Plus: the workout your back demands
12 February 2016
GYM AMMO What sport has the athlete with the highest recorded VO2 maxes? (Answer at the bottom)
 
RACES YOU COULD STILL (JUST ABOUT) SIGN UP FOR
So you've missed the sign-up for the London marathon again. Don't fret – do one of these events, which are still taking entrants (and offer more bragging rights anyway)

Toughest
London, 23rd April

Dan from finance still going on about that Tough Mudder he did two years ago? Allow us to present your trump card: Scandinavia's hardest obstacle race is making its debut in Pippingford Park this year, and it's a doozy. Relatively light on running – it's a mere 8km, which you could comfortably mimic in your lunch break – the hard bits are the enormous monkey bar/gymnastic ring sections littering the course, making grip strength more important than simple lung capacity.

Difficulty level Tying a bow-tie in the taxi en route to your own wedding. toughest.se

Urban Attack Sub Zero
Milton Keynes, 18th June

The good news: this is an indoor one. The bad news? It features actual snow. Urban Attack events have ultra-short courses, but the catch is that you'll need to race them up to four times – twice in qualifying laps, then again if you make it to the quarter- and semi-finals. Other events have taken place on BMX tracks but this one's in a snowdome, so you'll be weaving around pine trees while your cheering section swigs schnapps in the Bavarian-themed spectator zone.
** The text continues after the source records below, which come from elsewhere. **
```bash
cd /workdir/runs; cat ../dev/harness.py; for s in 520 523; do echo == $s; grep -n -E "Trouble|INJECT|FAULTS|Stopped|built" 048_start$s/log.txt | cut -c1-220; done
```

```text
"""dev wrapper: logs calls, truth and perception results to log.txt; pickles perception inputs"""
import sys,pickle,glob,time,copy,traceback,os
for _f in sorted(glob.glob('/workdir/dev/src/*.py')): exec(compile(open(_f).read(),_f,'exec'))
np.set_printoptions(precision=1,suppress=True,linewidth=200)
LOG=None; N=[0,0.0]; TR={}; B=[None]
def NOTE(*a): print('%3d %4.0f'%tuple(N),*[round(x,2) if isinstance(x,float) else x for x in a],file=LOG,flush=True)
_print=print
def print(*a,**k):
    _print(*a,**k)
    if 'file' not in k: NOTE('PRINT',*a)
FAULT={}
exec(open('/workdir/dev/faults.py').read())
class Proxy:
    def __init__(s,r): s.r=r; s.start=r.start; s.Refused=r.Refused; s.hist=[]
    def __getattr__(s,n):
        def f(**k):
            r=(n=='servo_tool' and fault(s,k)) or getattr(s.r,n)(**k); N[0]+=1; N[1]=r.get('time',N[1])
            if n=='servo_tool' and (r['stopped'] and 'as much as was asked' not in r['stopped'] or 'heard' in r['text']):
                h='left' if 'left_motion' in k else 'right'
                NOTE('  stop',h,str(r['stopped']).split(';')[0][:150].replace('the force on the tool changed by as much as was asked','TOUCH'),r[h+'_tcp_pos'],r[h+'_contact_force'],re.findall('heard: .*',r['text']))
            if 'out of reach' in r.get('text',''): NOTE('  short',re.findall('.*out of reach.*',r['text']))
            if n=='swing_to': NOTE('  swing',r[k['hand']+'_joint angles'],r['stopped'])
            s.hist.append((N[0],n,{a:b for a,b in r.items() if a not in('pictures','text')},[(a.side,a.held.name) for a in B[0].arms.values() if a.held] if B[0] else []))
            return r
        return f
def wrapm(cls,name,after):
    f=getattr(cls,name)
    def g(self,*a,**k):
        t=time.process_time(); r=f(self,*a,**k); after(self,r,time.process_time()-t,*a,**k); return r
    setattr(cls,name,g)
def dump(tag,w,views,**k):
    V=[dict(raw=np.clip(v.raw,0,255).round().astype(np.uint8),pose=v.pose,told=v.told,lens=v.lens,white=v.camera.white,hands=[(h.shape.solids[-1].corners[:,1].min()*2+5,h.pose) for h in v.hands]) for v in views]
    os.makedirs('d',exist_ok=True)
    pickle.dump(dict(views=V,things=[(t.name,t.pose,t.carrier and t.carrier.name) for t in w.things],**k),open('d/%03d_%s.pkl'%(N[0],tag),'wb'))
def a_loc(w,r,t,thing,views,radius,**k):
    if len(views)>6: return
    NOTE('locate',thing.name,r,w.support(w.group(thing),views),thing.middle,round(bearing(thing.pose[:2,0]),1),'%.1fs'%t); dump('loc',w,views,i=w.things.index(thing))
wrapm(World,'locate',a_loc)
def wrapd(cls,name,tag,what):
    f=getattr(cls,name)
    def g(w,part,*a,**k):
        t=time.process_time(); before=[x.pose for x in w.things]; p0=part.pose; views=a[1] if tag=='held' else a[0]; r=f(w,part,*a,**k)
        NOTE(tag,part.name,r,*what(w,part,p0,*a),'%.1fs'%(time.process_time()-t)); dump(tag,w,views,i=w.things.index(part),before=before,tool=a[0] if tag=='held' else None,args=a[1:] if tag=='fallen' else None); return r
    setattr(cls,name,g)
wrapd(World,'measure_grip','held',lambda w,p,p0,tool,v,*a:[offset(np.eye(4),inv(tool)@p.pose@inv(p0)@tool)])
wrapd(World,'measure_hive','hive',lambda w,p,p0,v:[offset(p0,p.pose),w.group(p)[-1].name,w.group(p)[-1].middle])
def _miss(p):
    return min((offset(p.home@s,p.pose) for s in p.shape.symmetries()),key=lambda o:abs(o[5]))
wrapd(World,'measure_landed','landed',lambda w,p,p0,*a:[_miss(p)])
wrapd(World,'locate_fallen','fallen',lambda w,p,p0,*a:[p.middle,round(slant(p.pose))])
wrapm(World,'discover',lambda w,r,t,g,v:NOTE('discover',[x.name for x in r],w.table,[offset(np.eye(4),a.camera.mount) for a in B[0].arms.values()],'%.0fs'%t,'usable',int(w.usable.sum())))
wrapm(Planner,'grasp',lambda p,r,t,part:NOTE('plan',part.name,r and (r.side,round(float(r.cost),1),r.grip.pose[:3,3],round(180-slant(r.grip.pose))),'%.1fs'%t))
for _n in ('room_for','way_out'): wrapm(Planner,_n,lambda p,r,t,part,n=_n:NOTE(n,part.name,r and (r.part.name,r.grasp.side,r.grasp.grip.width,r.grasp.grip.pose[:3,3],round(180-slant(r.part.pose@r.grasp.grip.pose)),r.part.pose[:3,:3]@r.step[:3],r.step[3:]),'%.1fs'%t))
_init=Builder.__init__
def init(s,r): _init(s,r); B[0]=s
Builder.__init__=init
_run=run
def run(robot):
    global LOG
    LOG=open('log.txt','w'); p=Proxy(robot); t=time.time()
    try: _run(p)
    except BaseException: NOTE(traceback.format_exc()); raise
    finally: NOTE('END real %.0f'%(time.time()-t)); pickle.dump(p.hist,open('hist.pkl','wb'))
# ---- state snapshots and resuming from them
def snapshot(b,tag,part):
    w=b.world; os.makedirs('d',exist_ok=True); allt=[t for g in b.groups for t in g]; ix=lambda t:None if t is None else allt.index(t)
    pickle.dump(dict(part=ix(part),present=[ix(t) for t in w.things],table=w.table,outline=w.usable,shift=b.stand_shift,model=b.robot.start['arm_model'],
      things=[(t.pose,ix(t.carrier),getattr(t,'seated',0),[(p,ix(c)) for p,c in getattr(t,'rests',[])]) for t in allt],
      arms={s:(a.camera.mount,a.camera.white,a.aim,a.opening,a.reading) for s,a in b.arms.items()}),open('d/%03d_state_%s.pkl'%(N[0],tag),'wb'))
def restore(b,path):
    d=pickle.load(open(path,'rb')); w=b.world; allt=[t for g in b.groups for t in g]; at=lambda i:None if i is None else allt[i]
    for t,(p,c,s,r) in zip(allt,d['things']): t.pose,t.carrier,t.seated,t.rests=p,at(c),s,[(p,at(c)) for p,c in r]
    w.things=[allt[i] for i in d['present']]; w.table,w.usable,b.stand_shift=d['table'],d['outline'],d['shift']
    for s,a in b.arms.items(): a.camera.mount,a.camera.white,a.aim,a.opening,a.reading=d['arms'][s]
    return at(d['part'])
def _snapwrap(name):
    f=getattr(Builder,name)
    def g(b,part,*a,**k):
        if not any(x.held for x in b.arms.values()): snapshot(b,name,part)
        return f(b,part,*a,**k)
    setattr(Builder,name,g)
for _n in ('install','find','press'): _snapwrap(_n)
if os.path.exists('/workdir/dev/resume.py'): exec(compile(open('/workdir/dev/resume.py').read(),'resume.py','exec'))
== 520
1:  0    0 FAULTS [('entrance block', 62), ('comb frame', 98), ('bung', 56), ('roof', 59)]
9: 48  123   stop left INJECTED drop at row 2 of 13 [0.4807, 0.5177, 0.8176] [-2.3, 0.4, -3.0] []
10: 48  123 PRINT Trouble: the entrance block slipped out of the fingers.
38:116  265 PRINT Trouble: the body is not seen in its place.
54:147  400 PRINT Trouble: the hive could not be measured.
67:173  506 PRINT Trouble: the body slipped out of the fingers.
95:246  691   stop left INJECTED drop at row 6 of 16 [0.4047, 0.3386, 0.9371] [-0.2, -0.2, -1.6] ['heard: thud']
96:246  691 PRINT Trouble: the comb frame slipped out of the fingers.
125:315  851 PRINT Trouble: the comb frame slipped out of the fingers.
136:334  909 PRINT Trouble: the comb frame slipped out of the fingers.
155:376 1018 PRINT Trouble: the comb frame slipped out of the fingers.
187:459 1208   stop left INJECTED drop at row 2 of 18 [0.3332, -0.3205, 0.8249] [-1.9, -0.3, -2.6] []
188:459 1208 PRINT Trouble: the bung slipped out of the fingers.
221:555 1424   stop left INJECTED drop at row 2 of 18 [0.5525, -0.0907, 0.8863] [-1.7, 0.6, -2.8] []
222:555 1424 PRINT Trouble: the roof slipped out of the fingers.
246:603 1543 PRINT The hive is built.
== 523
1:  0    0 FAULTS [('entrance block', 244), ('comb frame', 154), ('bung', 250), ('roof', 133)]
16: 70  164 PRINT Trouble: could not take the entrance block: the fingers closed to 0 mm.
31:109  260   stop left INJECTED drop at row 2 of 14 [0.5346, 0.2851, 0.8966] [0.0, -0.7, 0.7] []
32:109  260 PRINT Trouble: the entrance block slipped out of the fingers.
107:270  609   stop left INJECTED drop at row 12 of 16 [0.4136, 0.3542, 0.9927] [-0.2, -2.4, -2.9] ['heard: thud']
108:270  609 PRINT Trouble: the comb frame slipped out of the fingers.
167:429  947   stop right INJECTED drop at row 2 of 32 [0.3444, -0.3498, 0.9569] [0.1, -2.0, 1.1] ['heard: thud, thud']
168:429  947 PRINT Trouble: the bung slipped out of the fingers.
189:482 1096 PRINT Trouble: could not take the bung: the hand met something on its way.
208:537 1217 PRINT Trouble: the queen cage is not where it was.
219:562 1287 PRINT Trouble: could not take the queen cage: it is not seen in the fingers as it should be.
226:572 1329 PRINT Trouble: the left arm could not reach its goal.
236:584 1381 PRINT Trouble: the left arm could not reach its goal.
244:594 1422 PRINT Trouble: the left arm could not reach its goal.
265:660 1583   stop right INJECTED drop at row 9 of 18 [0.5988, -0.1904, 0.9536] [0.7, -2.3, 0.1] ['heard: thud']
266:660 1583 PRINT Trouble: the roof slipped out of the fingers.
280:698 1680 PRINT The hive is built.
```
Difficulty level Filleting a potentially lethal fish while Gordon Ramsay yells at you. urbanattack.co.uk

The Superhuman Games
Bristol, 28th-29th June

Long distances not your forte? This is your event: a pairs fitness competition where every individual event takes less than 20 minutes. You'll sprint, flip tyres and row with your partner, but the organisers promise that the exercises involved will be "non-technical" – which is essentially code for saying you don't need to worry about CrossFit types dominating with their handstands and high-speed skipping.

Difficulty level Trying to pick an acceptable first-date restaurant for a vegan with a nut allergy. superhumanevents.com

The Unknown
Wales, 9th-11th September

Held in a secret location in Wales, this one lasts 36 hours and is, according to the organisers, "designed to break you mentally and physically". Still in, champ? Slots are limited to 150 and successful entrants are sent an email with a kit list, a meeting point… and that's all they'll tell you in advance. To give you a flavour, though, last year's event made participants do press-ups in the sea, run up Snowdon – and bury all their food in the sand before digging it up to eat ten hours later. We absolutely won't see you there.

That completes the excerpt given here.